If people take away libraries from us they are stealing from us. They are stealing our past and our future. If they do that to children then they are guilty of child abuse.
It has to stop.

4 comments:

jeanfromcornwall said...

May I boast? Younger Daughter is so imbued by the family obsession with books that she spent years earning a proper job in the place where supervisors will say things like "Have you seen the Gutenberg Bible yet?"
The city library in Norwich burned, some years ago, and has been replaced with a super new building with masses of books and also restaurants, meeting places , etc. But a burned library is always a miserable disaster. Not everything can be replaced.

catdownunder said...

You most certainly may boast Jean. Unbelievably the matter was not even mentioned on our news!

jeanfromcornwall said...

P.S. Nothing on the headlines, provided by the BBC, that come up on my home page. All I have seen is a one inch short in an obscure corner of the foreign news in the Sunday Times.

Anonymous said...

Looks like I have to come to you to find out what is happening in the world.

I have been busy elsewhere and just now catching up with nearly two weeks of your blog, and cannot believe that any national library could be burnt down without it reaching at least the tail end of a news service, and at least make the headlines for a few minutes on the internet. I haven't cut myself off totally from the news, just not reading blogs!

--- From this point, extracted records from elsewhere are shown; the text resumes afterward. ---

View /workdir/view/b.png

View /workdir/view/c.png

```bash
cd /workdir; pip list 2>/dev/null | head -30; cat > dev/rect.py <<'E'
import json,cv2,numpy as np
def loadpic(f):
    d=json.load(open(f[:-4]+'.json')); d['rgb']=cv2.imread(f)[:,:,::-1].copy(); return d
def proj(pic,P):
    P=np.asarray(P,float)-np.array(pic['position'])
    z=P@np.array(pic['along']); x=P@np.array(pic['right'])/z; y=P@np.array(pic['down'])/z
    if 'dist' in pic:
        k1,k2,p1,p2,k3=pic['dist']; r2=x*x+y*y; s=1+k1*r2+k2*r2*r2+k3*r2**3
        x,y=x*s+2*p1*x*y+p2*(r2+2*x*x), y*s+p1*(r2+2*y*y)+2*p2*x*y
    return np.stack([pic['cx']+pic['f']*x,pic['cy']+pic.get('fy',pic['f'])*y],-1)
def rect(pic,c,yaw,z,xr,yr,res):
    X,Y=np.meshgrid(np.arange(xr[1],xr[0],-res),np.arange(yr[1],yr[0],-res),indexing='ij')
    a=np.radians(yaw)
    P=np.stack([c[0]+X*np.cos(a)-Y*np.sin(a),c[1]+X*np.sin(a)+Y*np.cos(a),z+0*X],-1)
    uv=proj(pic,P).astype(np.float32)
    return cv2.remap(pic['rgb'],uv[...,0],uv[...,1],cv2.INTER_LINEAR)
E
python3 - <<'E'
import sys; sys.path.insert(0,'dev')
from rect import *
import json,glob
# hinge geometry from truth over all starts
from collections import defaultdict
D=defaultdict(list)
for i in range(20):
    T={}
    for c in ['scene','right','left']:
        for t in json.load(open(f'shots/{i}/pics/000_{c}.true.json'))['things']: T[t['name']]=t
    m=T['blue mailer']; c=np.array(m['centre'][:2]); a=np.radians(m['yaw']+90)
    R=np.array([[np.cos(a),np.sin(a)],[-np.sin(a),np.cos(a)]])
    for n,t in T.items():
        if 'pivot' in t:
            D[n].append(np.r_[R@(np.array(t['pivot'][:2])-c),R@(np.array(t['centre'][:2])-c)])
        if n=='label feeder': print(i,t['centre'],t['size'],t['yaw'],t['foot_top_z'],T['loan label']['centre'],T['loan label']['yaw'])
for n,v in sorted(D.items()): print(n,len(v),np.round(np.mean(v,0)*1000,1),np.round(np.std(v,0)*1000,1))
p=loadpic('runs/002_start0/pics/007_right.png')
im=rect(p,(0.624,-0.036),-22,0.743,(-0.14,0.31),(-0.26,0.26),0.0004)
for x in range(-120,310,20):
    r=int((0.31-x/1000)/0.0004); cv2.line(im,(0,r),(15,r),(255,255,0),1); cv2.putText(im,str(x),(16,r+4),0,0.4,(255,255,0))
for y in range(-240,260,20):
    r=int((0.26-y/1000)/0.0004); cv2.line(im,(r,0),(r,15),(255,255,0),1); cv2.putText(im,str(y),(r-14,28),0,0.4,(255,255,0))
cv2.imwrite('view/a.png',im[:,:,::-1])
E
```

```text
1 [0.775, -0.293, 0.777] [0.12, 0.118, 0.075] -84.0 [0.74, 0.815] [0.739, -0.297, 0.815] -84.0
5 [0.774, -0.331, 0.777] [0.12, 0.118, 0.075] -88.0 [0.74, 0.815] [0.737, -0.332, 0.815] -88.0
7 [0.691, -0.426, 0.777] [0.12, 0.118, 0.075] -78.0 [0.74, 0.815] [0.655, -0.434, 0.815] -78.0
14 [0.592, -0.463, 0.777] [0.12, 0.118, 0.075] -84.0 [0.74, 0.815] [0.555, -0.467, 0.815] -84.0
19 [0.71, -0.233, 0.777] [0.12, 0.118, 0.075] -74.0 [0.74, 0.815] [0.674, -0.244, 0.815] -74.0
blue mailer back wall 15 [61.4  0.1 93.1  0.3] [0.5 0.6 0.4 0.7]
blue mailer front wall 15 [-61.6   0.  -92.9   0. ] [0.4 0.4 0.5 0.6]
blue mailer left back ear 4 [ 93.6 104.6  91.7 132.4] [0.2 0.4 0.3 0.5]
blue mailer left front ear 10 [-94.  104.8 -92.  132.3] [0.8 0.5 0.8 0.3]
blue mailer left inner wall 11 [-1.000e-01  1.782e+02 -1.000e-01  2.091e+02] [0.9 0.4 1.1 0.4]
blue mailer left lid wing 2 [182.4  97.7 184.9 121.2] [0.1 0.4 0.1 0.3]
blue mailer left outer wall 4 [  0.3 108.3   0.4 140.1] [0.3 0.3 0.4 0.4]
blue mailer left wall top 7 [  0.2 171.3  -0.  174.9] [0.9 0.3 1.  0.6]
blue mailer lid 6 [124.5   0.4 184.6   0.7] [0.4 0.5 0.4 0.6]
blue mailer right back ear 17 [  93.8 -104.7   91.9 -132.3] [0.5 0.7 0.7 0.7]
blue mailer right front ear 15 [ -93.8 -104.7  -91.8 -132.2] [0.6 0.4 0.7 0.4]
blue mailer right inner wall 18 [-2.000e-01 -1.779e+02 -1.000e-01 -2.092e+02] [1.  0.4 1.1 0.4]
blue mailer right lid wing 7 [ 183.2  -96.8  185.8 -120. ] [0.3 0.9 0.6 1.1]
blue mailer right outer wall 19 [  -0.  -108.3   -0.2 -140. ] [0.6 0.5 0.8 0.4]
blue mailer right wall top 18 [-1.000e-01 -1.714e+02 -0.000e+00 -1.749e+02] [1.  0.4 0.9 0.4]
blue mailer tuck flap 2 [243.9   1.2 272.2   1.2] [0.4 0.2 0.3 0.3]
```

I would hate to lose my own library, and though I rarely use public libraries that is mainly because I have reference books, novels and all sorts of information waiting in my own collection of books. I expect public libraries to be the book collectors of the local area, and hate seeing books being cleared from shelves even if it is to make room for more books.

As Jean said in her comment, not everything can be replaced ... including old books..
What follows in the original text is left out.